Characterized by sinus infections, pneumonia, ataxia (staggering) and talengiectasia (dilated abnormal blood vessels)

both B and T cell deficiency, but PARTICULARLY IgA deficiency

Defect in DNA repair - high incidence of tumors

Question 12

Wiskott-Aldrich Syndrome

Answer 12

X-linked disease

platelet and B-cell deficinecy, eczema, reoccurred bacterial infections

Question 13

Secondary Immunodeficiency

Answer 13

Can be caused by drugs like corticosteroids and monoclonal antibodies

Viral illnesses - measles, mononucleosis, and cytomegalovirus infection

of course, AIDS

Question 14

What is CVID? (Common Variable Immunodeficiency?)

Answer 14

When B-cells are difficult to trigger.

IgG is very low.

Recurrent bacterial infections.

Treated with IVIG or SCID.

Question 15

What is DiGeorge Syndrome?

Answer 15

caused by large deletion on Ch. 22.

absent T-cells, normal B-cells.

No parathyroids, convulsions from calcium deficiency.

Tetralogy of Fallot

Characterized by viral and fungal infections

(similar to nude mice!)

Question 16

What is the significance of lack of development of pharyngeal pouches 3 +4?

Answer 16

The stroma of the thymus come from the endoderm and ectoderm from these pouches.
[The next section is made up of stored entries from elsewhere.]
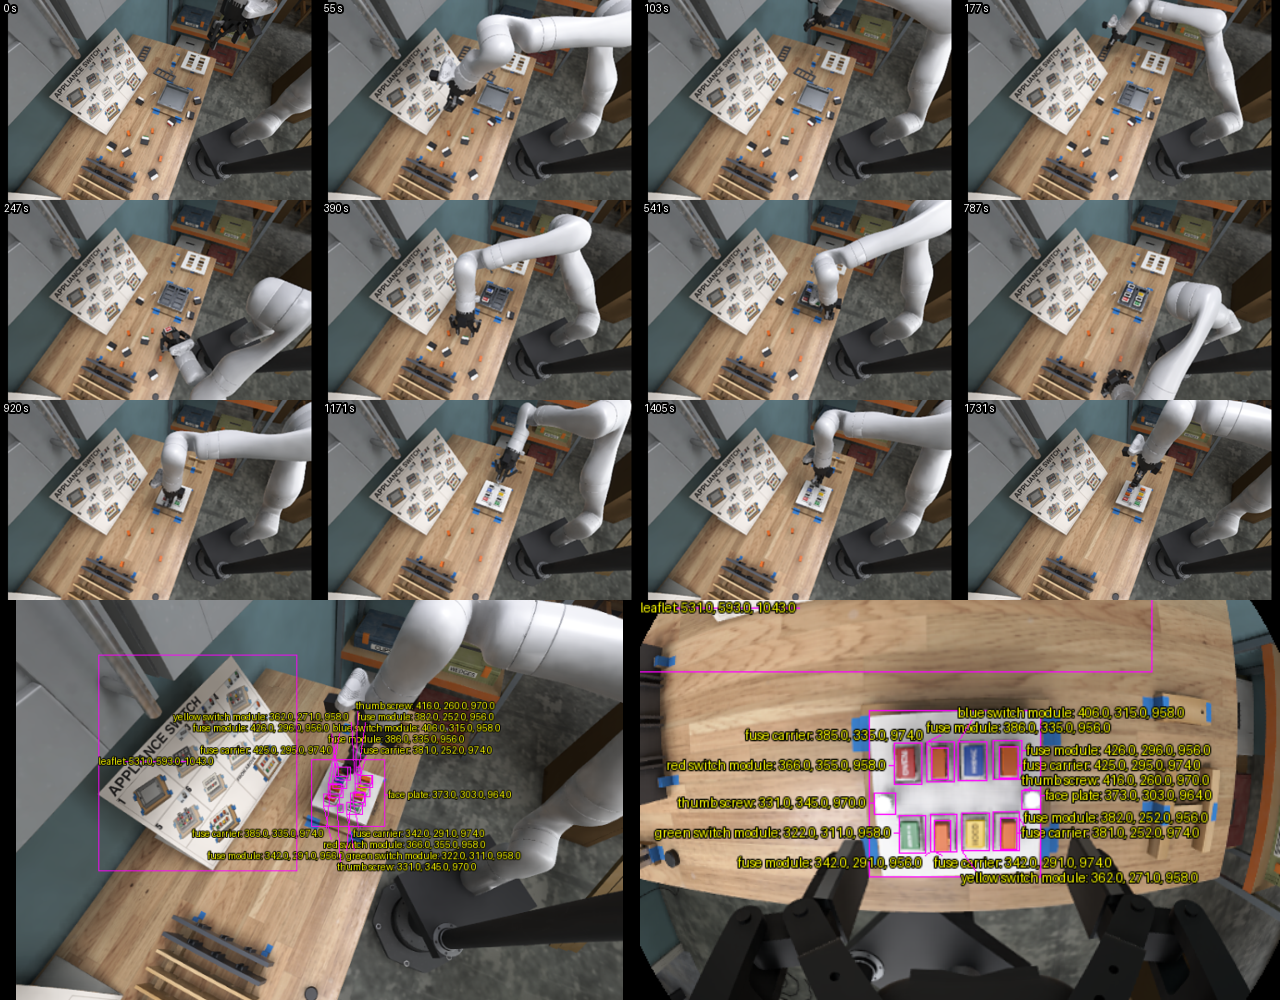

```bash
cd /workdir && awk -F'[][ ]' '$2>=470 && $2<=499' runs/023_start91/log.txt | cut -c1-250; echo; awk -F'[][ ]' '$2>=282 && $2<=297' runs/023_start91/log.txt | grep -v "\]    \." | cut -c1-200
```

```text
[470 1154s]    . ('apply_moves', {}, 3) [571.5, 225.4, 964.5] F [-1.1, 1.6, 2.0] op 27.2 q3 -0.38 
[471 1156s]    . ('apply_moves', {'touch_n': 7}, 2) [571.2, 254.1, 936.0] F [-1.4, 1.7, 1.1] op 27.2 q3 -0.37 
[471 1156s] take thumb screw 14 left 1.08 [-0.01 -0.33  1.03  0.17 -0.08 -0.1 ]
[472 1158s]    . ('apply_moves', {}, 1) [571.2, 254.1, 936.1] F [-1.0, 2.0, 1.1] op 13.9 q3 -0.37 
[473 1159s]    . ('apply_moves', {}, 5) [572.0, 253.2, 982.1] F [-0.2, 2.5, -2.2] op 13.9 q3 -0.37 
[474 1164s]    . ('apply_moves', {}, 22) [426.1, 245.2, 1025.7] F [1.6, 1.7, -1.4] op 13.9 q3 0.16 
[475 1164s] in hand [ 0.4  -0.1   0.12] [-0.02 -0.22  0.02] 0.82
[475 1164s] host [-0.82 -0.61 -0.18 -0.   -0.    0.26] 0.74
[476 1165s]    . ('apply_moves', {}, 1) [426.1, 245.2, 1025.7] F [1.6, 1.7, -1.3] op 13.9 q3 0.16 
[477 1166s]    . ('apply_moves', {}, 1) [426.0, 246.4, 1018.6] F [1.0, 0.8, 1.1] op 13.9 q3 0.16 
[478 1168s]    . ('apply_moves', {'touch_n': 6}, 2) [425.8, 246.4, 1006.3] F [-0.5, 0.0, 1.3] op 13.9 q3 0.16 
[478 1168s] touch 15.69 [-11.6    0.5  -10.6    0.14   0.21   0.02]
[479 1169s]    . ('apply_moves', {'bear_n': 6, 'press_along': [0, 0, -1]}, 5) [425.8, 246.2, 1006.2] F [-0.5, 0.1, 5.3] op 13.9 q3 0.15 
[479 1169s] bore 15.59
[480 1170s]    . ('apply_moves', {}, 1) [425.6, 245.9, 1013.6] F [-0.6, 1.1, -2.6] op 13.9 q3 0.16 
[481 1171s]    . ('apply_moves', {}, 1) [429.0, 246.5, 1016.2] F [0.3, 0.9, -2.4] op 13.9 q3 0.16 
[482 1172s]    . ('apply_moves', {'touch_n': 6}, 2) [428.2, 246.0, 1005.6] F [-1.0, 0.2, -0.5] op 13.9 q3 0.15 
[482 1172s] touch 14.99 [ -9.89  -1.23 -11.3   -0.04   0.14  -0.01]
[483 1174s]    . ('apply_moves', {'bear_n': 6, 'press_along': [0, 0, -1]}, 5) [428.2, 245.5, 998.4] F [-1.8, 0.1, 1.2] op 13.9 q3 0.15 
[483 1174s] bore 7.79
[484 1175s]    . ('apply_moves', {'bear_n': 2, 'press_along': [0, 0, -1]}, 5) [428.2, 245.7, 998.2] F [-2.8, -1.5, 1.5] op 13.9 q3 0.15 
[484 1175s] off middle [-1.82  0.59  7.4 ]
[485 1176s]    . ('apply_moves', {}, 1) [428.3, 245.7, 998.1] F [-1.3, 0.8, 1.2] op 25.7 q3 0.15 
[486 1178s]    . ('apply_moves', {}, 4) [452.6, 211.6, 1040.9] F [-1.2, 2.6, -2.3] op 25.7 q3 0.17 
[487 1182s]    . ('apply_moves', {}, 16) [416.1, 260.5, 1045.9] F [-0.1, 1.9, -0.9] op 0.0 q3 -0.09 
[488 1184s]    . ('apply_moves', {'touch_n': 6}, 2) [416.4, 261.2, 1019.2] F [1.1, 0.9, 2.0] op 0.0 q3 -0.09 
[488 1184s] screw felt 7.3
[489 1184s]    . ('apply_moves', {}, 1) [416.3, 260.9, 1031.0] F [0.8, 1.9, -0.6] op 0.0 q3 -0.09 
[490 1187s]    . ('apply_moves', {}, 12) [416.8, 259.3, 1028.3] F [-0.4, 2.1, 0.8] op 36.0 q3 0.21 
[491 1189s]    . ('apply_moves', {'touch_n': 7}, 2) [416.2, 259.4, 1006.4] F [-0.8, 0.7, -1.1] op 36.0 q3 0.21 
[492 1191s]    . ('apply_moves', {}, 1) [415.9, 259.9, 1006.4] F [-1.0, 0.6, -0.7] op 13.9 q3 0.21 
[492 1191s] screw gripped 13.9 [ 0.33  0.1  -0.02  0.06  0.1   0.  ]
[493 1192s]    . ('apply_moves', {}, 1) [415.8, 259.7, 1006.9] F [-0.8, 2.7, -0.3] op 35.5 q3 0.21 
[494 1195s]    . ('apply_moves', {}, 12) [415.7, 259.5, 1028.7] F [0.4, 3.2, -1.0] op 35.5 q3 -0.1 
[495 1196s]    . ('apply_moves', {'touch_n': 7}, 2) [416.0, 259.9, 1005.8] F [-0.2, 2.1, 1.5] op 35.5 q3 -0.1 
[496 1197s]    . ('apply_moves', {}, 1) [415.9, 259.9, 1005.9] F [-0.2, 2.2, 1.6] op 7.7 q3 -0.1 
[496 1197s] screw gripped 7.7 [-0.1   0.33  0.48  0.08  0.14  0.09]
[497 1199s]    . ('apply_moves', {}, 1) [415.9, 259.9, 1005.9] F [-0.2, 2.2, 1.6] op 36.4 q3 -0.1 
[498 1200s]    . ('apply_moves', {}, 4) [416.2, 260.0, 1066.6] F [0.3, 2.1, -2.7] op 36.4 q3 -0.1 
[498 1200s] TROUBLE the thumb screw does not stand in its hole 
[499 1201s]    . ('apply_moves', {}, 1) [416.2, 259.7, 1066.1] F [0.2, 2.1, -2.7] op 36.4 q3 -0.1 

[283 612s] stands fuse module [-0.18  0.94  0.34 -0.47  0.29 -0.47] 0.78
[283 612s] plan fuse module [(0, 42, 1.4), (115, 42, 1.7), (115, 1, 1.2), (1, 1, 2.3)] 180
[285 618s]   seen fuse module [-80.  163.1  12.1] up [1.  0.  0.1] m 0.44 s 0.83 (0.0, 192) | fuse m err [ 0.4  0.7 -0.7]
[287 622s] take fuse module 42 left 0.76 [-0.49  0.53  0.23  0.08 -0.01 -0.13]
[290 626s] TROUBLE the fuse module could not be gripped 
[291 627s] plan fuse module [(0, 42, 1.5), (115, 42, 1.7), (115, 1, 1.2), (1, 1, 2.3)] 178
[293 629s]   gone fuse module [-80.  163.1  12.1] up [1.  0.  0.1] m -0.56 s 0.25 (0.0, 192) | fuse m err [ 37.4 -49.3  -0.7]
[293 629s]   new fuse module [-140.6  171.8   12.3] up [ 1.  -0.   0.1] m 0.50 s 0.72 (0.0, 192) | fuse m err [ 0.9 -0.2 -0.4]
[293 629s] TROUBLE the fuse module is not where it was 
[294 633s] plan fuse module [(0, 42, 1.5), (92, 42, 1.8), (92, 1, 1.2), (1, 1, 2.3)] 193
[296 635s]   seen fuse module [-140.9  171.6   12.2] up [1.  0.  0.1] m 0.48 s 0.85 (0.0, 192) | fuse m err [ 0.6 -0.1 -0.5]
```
AND the parathyroid glands.

And some great vessels of the heart.

And facial symmetry.

Question 17

You dont have to know this but just for fun - what the heckie is Tetralogy of Fallot?

Answer 17

1. ) Pulmonary infundibular Stenosis (narrowing of R ventricular outflow tract at or below pulmonary valve)
2. ) Overriding aorta - aortic valve connecting to both the R and L ventricle.
3. ) Ventricular septal defect - hole between two ventricles
4. ) Right ventricular hypertrophy - self-explanatory

Question 18

Treatments used in ADA

Answer 18

irradiated red cell transfusions are great! Because RBC’s are filled with adenosine deaminase and irradiation helps get rid of residual leukocytes

purified ADA w/ polyethylyne glycol is available for IV infusion

gene replacement therapy has been tried… inserted via lentivirus! looks promising.

Question 19

Treatments for DiGeorge

Answer 19

Fetal thymus graft, stromal cells may reduce risk of graft v host disease

Question 20

Treatments for SCID

Answer 20

Bone marrow transplant has about 50% success rate. Graft v host disease a huge problem, best from siblings w/ perfect MHC II match

gene replacement therapy also done… looks promising!

Question 21

Treatment for B-cell deficiencies

Answer 21

Human immunoglobulin administered via IV or subcutanously (SCIG)

monthly infusion, 99% IgG

Question 22

Why did the boy in the bubble die after receiving a bone marrow transplant fro his sister? (he probs had SCID)

Not a learning objective just cool

Answer 22

most healthy marrows contain latent virus such as cytomegalovirus and Epstein-Barr Virus.

These are innocuous in healthy individuals, but may kill someone completely immunocompromised like the bubble boy.